28:12She can't do anything to help Edward, but she can keep Richard safe.
28:15Again, the Royal Councillors told her she was overreacting.
28:22But the behaviour of Anne Neville, in far away Yorkshire, suggests that Elizabeth's fears about her brother-in-law were completely justified.
28:32Anne did not travel south for the coronation.
28:36Anne not only fails to appear in London, which, as the second lady of the nation, she would absolutely have been expected to do,
28:41but she hasn't ordered any robes.
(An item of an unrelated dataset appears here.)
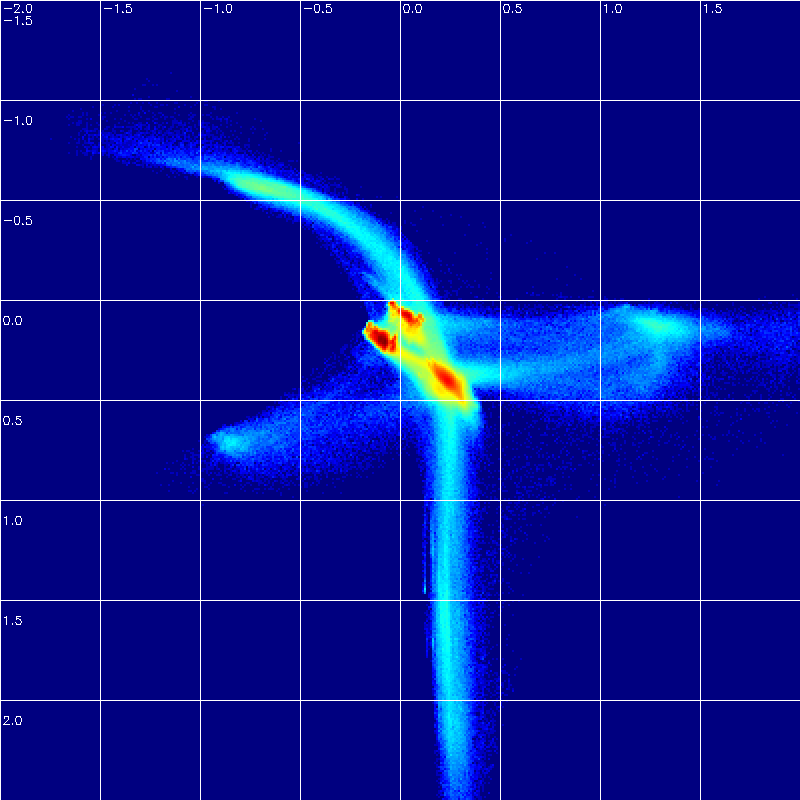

Her account books show no special preparations, nor do they show any evidence of illness which might have kept her away.
28:50Quite simply, Anne knew that it wasn't going to happen.
28:54According to Shakespeare, Anne disapproved of Richard's seizing power.
28:58But why would Warwick, the Kingmaker's daughter, object to being made Queen?
29:04Where is the evidence for Anne being passive or disapproving?
29:07I can't find any evidence.
29:10For all we know, it could actually be Anne that was the driving force behind Richard.
29:13It could be a scenario like Macbeth and Lady Macbeth, where we've got this very powerful woman.
29:17Now, she was in a position to be able to come back and revenge her father.
29:24Pressure from Anne would help explain the great mystery of Richard's sudden transformation.
29:31Through the ups and downs of the Cousin's Wars, he had always been his brother Edward's most faithful follower.
29:37His motto, loyalty binds me.
29:41But now, Richard moved against Edward's heirs with ruthless speed, executing leading supporters of the new king.
29:52On June 16th, he sent a delegation to Elizabeth, still in Sanctuary at Westminster, demanding the release of her second son, 9-year-old Richard.
30:02Supposedly, so that he could attend the coronation of his brother.
30:07It's clearly very, very dangerous to release Richard, her son, but what choice does she have?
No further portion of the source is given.